Wednesday, July 11, 2007

Das Leben der Anderen

For anyone who doubts the viciousness and brutality of communism or excuses its "excesses", the film Das Leben der Anderen by Florian Henckel von Donnersmarck should quickly dispell any illusions.
photo of Leben der Anderen, Das,  Ulrich Mühe
It won the Oscar for best foreign film in 2006 and it well deserved it. A gloomy film about a Stasi officer ordered to spy on a playwright and his girlfriend, it is both powerful and moving as well as being highly engaging. I finally got to see it and I was most impressed. I have been increasingly worried about the rise of "Ostalgie" in Germany - a weird nostalgia for all things East German - and I'm relieved to see that the Germans haven't completely lost it.
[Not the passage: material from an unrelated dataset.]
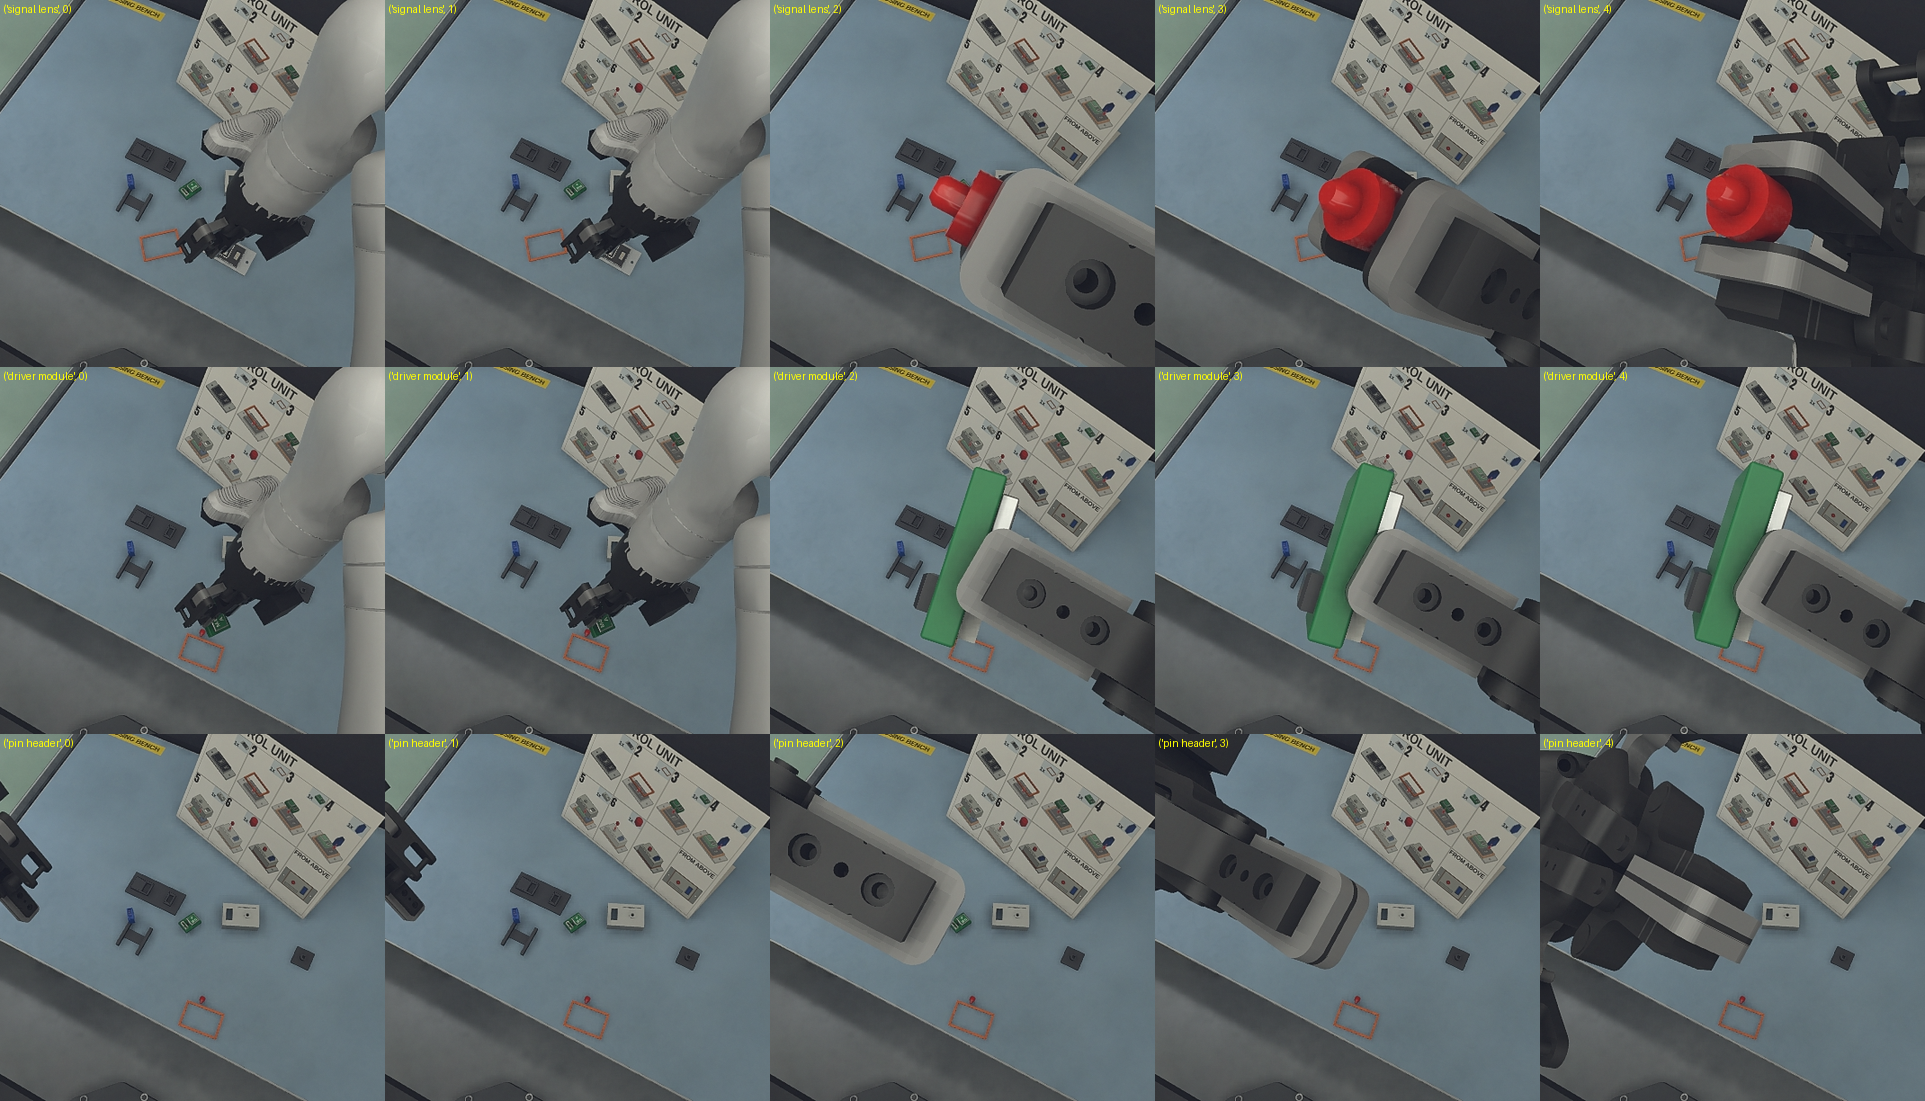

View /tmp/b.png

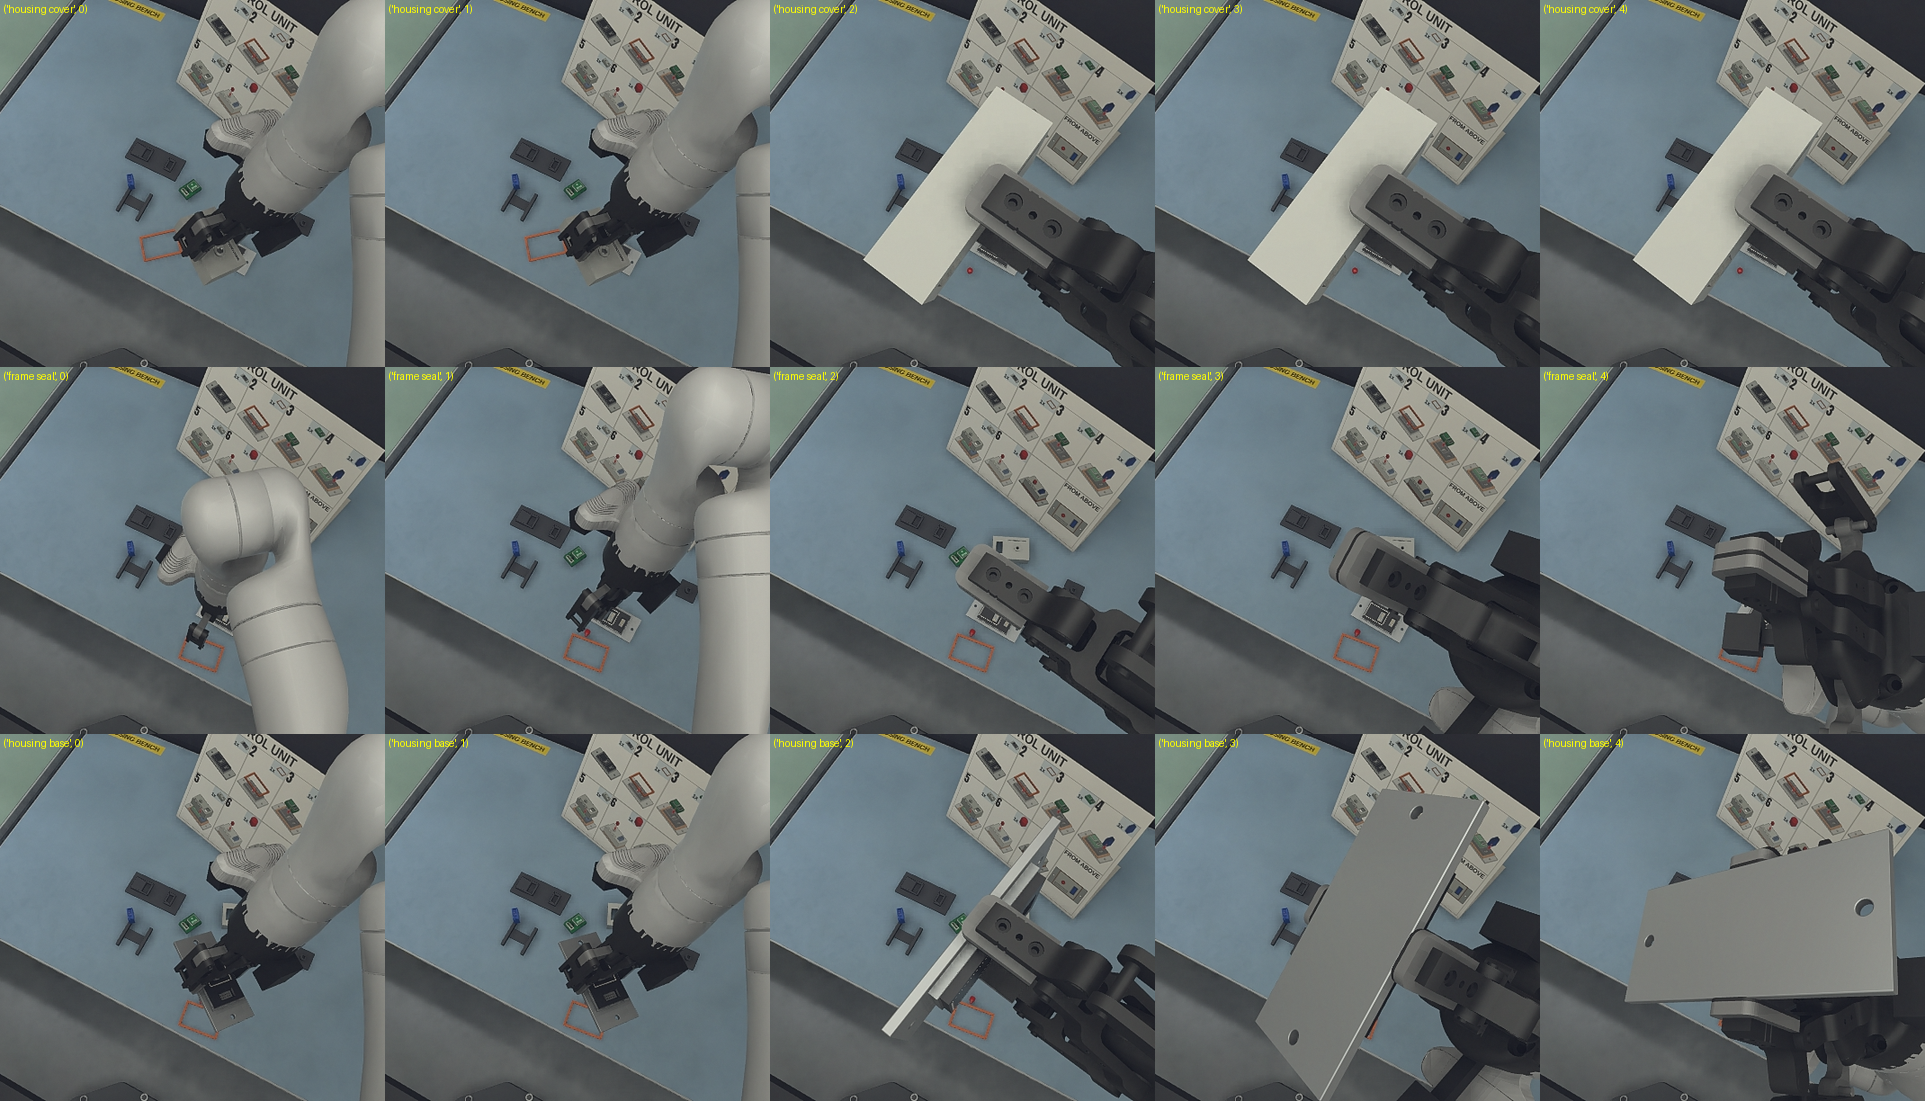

This film serves as a healthy antidote.
Perhaps this new hotel opening in Berlin should play this film in the hotel rooms to remind people of the nightmare of the DDR. Better yet, to get the true immersive experience, they should keep hidden cameras in each hotel room, employ large men in polyester suits watching guests surreptitiously behind plants, and keep a special "Ostalgie Tour" in the basement where guests, for a price of 50 euros (donated to Hugo Chavez) get to be interrogated for 50 hours in a row and occasionally prodded with cattle rods if they do not reveal the most sensitive details of their sex lives. For an extra 15 euros, a good beating in a soundproof room can be included.

1 comment:

Neil said...

I saw evidence of "Ostalgie" when I was in eastern Berlin in 2003 -- a fleet of Trabants was going by with the words "Ostalgie Tours" on the sides of them. It's sad to see how many people worship power and miss the allure of brutality once it is gone. Sylvia Plath once famously said that "every woman adores a fascist", but many men also feel the same uncritical adoration of those who strive to dominate others by the force of their will. It's one of those terrible things that makes me periodically despair of humanity and its future. --This, by the way, is why I don't share your optimism about a capitalist future for mankind that will resolve most or even all of its problems and conflicts: most people are simply too influenced by cultural factors to recognize their own material self- interest or, even when they do recognize it, to accept it in preference to the life- denying alternative that they happen to value more highly. The Christians call this original sin, but one could also say less metaphysically that at some level human beings will always remain simian in our attitudes and our behaviour towards others. Sad but true.